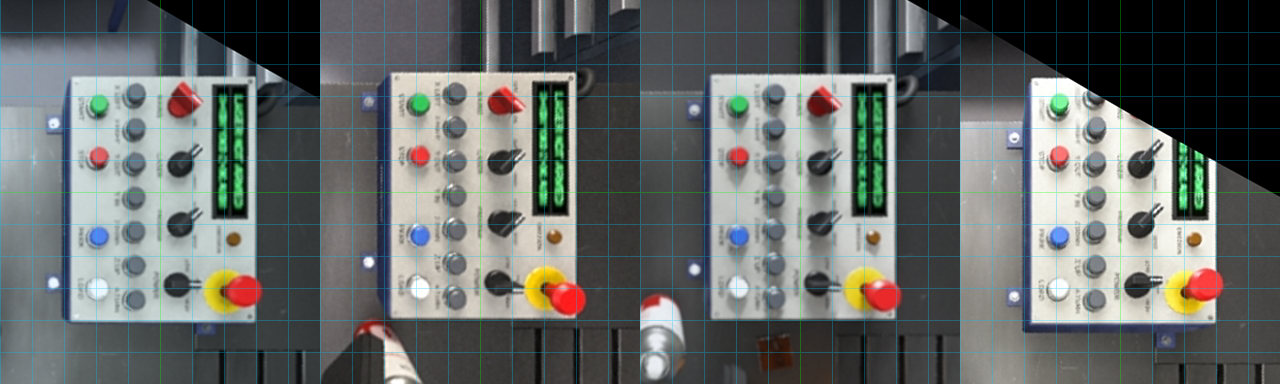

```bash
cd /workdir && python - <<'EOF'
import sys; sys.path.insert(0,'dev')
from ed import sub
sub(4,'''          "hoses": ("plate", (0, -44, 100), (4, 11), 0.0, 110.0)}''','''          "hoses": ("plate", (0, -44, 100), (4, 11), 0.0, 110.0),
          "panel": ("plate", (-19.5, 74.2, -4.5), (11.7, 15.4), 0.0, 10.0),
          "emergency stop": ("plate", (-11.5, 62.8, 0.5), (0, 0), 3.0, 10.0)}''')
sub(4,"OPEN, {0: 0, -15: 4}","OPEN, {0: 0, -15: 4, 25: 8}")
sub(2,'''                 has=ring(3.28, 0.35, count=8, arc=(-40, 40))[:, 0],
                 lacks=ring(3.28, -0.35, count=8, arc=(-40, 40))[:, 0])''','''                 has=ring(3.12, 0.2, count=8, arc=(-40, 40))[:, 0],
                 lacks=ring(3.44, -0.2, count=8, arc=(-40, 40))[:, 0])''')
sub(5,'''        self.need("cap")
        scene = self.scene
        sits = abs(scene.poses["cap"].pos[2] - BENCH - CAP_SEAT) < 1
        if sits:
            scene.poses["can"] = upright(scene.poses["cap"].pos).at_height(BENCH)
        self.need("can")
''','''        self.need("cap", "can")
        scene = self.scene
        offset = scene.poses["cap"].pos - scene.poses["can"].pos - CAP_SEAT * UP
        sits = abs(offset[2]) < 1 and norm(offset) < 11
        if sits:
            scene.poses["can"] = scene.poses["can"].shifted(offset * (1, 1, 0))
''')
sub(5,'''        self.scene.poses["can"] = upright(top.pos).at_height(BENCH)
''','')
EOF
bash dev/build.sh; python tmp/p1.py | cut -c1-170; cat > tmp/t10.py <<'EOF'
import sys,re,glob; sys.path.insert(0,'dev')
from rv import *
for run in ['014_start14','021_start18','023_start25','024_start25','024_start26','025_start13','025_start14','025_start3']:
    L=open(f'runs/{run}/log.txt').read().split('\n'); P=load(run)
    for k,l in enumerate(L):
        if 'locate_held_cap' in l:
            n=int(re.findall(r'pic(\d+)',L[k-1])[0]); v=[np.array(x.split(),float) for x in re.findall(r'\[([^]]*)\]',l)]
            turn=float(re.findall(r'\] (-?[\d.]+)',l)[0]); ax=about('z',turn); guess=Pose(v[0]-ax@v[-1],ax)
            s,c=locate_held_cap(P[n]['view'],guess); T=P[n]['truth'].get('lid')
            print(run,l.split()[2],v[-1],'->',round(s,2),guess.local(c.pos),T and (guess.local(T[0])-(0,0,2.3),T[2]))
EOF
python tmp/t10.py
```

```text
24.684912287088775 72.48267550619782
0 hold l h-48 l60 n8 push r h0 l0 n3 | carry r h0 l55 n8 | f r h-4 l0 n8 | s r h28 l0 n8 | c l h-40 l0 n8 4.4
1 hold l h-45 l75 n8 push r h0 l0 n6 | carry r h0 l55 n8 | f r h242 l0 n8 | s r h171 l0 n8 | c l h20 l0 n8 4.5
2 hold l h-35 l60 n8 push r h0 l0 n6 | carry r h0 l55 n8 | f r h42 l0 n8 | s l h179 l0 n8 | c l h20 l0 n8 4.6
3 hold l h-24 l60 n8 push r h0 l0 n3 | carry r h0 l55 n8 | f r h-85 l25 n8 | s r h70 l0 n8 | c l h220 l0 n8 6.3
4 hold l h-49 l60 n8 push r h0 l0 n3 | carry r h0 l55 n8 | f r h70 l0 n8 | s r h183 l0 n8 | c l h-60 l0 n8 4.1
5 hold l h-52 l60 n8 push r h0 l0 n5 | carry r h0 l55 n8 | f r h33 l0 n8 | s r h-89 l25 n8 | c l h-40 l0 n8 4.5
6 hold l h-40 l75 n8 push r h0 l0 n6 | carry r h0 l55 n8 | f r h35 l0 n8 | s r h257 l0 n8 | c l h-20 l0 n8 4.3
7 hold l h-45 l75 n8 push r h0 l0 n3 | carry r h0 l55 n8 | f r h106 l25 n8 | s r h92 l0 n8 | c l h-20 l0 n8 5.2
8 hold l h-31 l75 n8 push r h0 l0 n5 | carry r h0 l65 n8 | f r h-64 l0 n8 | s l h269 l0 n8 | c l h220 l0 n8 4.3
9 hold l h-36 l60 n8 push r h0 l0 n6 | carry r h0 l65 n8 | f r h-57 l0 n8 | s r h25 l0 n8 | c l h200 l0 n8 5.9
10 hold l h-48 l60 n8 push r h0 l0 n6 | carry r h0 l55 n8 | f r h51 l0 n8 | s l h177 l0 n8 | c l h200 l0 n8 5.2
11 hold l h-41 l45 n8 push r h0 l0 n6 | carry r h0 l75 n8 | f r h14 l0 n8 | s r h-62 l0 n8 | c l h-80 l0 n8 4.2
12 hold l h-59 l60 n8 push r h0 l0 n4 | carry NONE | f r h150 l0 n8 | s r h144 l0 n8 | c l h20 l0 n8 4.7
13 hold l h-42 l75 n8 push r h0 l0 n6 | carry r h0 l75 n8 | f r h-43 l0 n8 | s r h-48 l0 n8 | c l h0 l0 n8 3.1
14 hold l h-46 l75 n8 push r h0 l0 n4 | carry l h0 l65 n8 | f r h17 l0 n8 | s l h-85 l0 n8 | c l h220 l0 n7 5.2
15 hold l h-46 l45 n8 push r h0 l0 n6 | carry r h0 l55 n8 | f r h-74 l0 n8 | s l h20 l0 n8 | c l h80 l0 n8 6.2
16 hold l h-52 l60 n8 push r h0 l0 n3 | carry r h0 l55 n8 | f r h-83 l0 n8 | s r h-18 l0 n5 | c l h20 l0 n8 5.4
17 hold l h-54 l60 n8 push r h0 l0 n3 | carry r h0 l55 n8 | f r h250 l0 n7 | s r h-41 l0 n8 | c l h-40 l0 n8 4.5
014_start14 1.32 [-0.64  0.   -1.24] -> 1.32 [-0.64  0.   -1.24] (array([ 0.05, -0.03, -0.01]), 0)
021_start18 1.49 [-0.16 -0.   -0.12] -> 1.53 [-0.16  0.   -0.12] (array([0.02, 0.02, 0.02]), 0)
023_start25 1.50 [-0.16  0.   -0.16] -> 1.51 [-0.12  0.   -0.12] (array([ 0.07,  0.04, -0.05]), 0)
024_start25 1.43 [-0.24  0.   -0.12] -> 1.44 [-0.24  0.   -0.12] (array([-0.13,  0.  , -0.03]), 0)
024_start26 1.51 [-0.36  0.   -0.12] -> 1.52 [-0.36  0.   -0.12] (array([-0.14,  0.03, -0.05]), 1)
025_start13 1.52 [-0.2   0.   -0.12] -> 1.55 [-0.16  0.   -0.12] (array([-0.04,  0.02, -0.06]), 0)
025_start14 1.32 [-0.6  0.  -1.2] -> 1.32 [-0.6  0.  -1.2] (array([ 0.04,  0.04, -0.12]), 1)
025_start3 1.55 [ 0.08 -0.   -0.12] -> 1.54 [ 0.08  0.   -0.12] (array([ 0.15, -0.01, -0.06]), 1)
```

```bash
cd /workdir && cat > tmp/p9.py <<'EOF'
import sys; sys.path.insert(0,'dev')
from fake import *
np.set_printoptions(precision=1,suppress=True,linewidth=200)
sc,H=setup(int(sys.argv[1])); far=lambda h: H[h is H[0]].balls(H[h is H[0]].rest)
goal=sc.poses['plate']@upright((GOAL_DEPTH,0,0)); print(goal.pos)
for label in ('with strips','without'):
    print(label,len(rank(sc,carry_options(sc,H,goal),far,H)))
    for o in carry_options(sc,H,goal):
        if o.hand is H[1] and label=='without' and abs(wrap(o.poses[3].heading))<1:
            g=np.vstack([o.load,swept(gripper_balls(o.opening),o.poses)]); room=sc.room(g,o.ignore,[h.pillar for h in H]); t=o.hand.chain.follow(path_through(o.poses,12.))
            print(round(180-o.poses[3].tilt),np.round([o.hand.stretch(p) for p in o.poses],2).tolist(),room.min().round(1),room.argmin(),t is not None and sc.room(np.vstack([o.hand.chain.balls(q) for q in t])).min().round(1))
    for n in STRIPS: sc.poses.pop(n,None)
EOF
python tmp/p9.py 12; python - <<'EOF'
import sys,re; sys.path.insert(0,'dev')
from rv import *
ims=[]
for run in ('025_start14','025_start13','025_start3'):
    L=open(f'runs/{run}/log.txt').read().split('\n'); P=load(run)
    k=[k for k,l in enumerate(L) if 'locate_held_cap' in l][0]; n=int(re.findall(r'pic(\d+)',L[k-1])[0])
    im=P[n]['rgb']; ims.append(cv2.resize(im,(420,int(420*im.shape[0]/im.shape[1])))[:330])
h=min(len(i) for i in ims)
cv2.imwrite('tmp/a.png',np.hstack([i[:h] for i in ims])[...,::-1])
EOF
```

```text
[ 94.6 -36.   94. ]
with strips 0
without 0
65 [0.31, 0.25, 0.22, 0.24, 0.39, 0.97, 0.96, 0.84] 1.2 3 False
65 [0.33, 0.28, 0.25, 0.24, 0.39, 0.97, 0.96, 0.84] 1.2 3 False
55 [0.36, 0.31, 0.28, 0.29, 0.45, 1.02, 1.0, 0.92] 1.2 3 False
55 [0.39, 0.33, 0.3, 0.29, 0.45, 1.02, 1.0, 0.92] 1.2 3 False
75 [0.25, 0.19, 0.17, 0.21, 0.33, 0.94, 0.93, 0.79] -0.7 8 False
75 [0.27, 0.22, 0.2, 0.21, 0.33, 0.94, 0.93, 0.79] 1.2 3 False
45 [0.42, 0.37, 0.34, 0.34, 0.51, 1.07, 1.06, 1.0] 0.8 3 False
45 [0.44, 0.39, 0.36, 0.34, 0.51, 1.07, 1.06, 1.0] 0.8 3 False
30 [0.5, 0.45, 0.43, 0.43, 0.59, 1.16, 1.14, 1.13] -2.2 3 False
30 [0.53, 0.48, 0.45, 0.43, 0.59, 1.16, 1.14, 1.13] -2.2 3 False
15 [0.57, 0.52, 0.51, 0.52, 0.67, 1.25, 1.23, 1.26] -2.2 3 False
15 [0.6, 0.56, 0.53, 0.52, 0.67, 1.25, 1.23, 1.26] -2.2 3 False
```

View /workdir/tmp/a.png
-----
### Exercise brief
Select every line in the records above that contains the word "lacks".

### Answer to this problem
                 lacks=ring(3.28, -0.35, count=8, arc=(-40, 40))[:, 0])''','''                 has=ring(3.12, 0.2, count=8, arc=(-40, 40))[:, 0],
                 lacks=ring(3.44, -0.2, count=8, arc=(-40, 40))[:, 0])''')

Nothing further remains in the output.